Kinda working on another hobby.
It only happens for about 4 weeks once set up. In Feb-Mar, I’m going to put in 10 taps for maple sap.
I looked around and I can put in 27 taps in basically the front yard and a few hundred if I were to tap the whole property. I figure I will start with 10, that will give me 60-100 gallons of sap, about 1.5 gal of syrup.
I have a old shed, enough block for a arch (stove) plenty of wood, one tank of gas through the chainsaw gave me a stack of split cherry 8’ wide and prob 5.5 feet high. 2 more tanks of gas should be enough. A water storage tank to use for sap storage could possibly gravity feed the pan.
I need a pan and I think I will spend a little on it and get one with baffles and a warming pan and a built in thermometer. I will get 10 food grade buckets with lids new from Lowes. A set of 10 taps with 3’ of line to run to the buckets. Some pint jars, and filters should round out what I need for a test run. Should come in under 500.00
I am going skiing for the last week in Feb. I will tap the Fri I get home. The way I figure it, if I run out of sap, I’m done.
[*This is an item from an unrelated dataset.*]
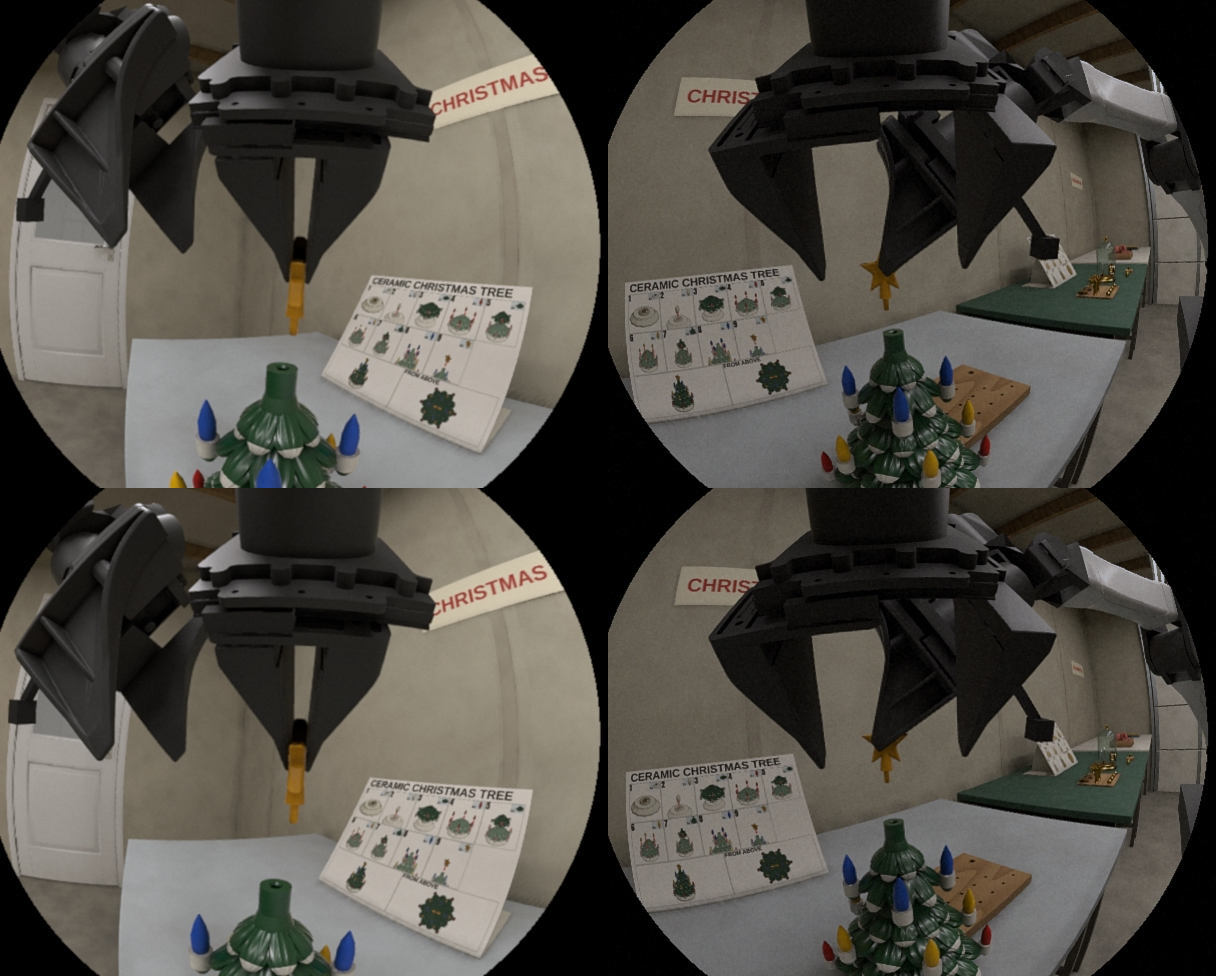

If I run out of wood, I’m done.
Go girl Paris
I judge BBQ contests all over the South East. I am a Master Certified Judge with the Kansas City Barbecue Society. It’s tough job but someone has to do it. When not Paddling or BBQing my wife and I like to trail ride in the Jeep. She is a Genealogist and the Jeep comes in handy accessing lost graveyards.
A friend and I were once on a mission to try every BBQ place in SC. We did pretty well until he moved out of state.
I like looking in old cemeteries. I bought a used kayak and spent an hour in cemetery by the guy’s house.
Mine will be old one day
I think I’ll have more than enough time in one to look at them now. If my wishes aren’t followed.
My request is to be cremated and put in the Edisto River.
My friend blew his friends ashes out the window during a televised race on a major network & major race. They showed it on TV.
Announcer knew it was happening and mentioned it.
I also like going to watch live music performances as well as playing rekkids on tube driven horns….
I’m with PaddleDog52, I like gardening. But if I could get weed’s gig I wouldn’t mind. Nordic skiing, too.
Bought the top pepper plant in bloom last fall. Took the seeds from it to create the others you see. Can’t wait for them to all bloom.
When I harvested the seeds from the peppers last year’s I touched my eye. It was not a good thing to do.
When my younger brother was a toddler Mom used to set him in his old wooden playpen on our covered back porch while she sewed inside (where she could keep an eye on him through the open door.) He discovered he could rock the wheeled pen and move it around the porch at will. Dad was a hobby gardener and had several of those same pepper plants in pots at the sunny end of the porch.
You can guess the rest: it was Saturday and we were all home when we heard terrible wailing from the porch and we all rushed to see what had happened. There little Bro was, face bright red and drool full of red bits of the “candies” he had stuffed in his mouth soaking his shirt front. Mom ran to get a rag and glass of milk for him while Dad grabbed the camera and recorded his son’s teary distress. I have lost track of the photo but it was a family treasure for years.
Little guy not only survived but as an adult loves hot sauce and spicy food especially Mexican and Thai.
I have fond memories of collecting sap in the spring, walking through the sunny snowy woods with pails on a toboggan, and boiling late into the night.